Hasegawa, Yamashita, Akiyama et Mori ont interrogé 862 personnes dont l'anglais n'est pas la langue maternelle, en Allemagne, en Corée du Sud et au Japon, pour SOUPS 2021, et ont constaté que les participants, en particulier les moins sûrs de leur anglais, ignoraient les courriels en anglais sans examen attentif plus volontiers que les courriels dans leur propre langue. Ne pas cliquer parce que le message a été survolé et ne pas cliquer parce que l'utilisateur l'a lu et jugé sont le même événement sur un tableau de bord et deux événements différents dans le bâtiment.
L'attaquant n'a pas ce problème. Une campagne visant un bureau qui travaille en turc arrive en turc, et elle arrive désormais dans un turc fluide. Un message qui se lisait comme une traduction automatique était l'un des rares indices qui fonctionnaient sans aucune formation, et il pesait plus lourd hors de l'anglais qu'à l'intérieur. Le texte généré retire cet indice et laisse le lecteur avec un soupçon sans preuve dessous. Lancez dans ce bureau une simulation en anglais seulement et vous aurez mesuré la compréhension écrite, puis classé le résultat sous sensibilisation à la sécurité.
Quatre choses doivent exister dans la langue du poste de travail, et une plateforme peut en traduire une partie et laisser le reste. Les modèles de simulation, le module de formation attribué après un échec, le libellé du bouton, et la réponse que l'utilisateur reçoit.
Cinq questions qui séparent les deux moitiés
Posez-les à la plateforme que vous avez en face de vous.

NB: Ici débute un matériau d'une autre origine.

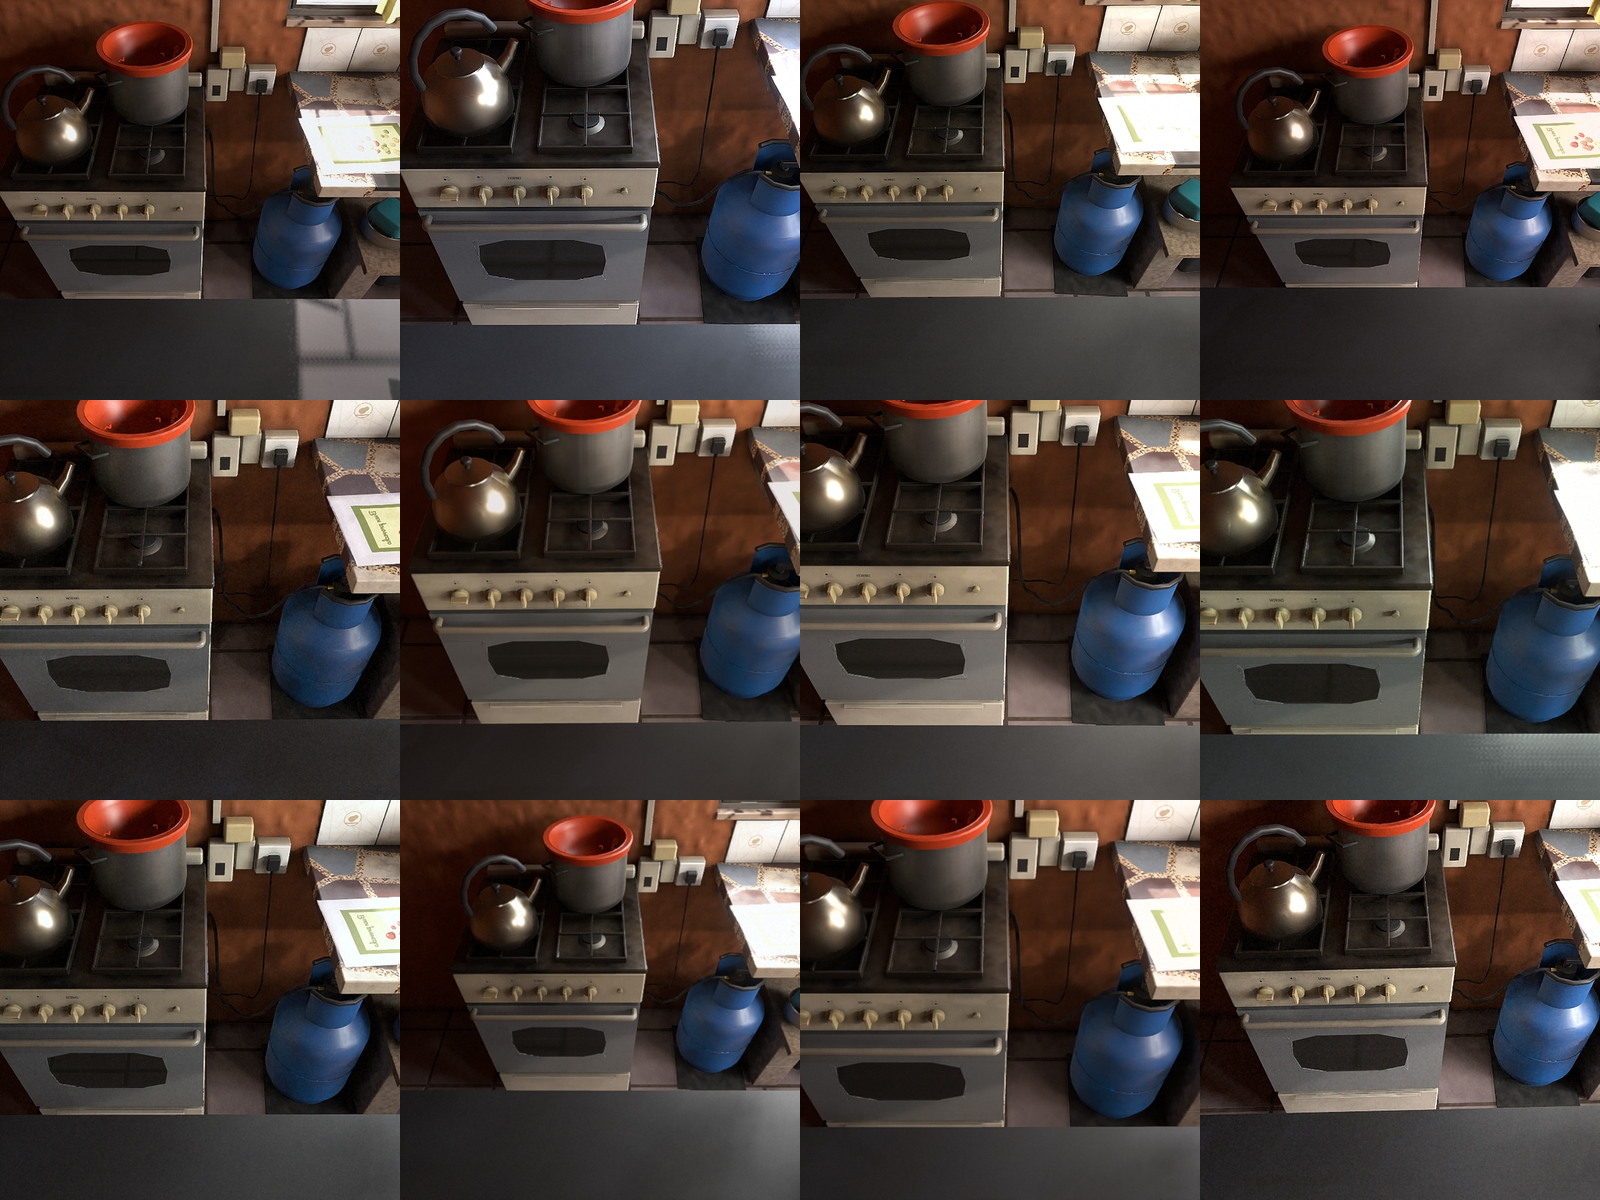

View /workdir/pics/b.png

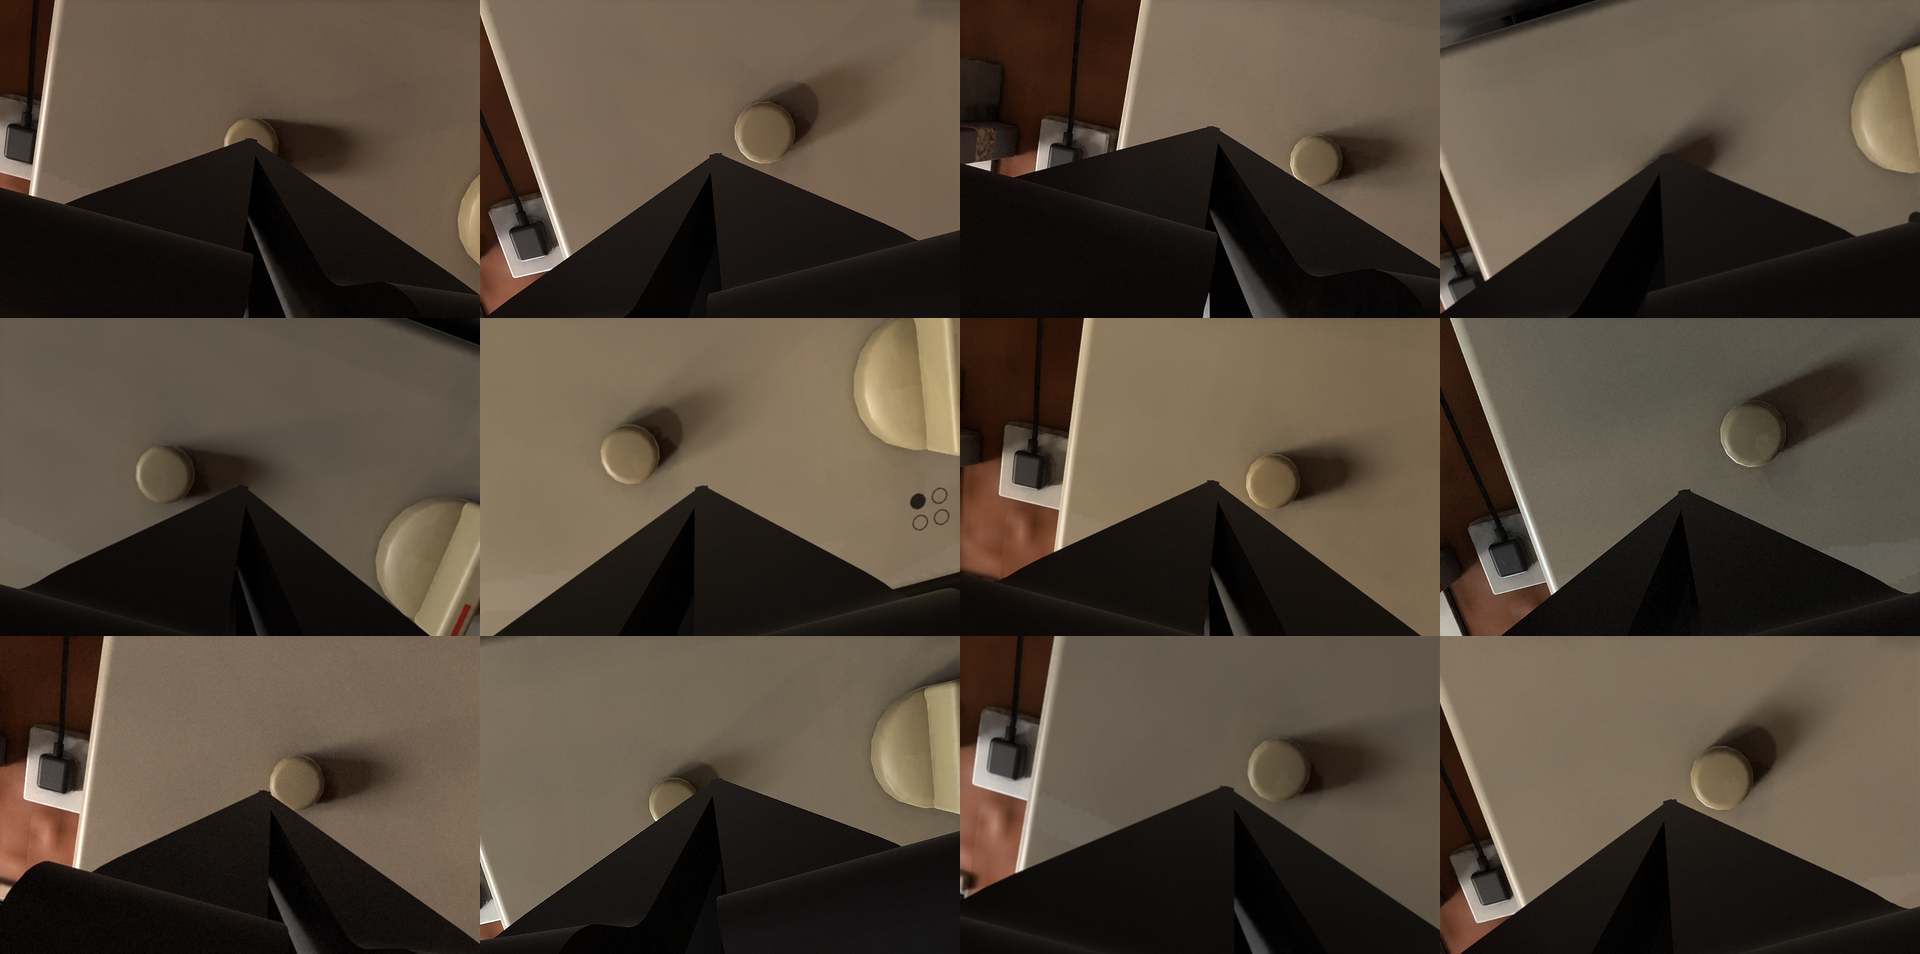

- Où arrive un signalement, qui possède cette destination nommément, et quel délai de réponse figure dans son tour de garde?
- Qu'est-ce qui tourne automatiquement avant qu'un humain voie un signalement, et qu'advient-il de la part inoffensive?
- L'utilisateur qui signale reçoit-il une réponse, et la plateforme la produit-elle elle-même?
- Quand un signalement identifie une campagne en cours, le même message peut-il être retiré de toutes les autres boîtes, et depuis quelle console?
- La plateforme sait-elle ventiler le taux de signalement et le délai jusqu'au premier signalement par service, ou compte-t-elle seulement les clics?
KnowBe4, Proofpoint et Hoxhunt livrent tous un bouton qui permet à un utilisateur de signaler un courriel. Les questions ci-dessus portent sur ce à quoi ce bouton est raccordé.
Où cela se situe dans le portefeuille
Le domaine couche humaine du portefeuille contient un produit, BeamSec. PhishPro envoie la simulation, Academy attribue la formation là où l'échec s'est produit, et PhishTrace est la seconde moitié, la file dans laquelle un signalement arrive avec un responsable et une réponse attachés. Son contenu de formation et de simulation est publié en anglais et en turc, ce qui fixe où le test de langue ci-dessus peut être passé aujourd'hui.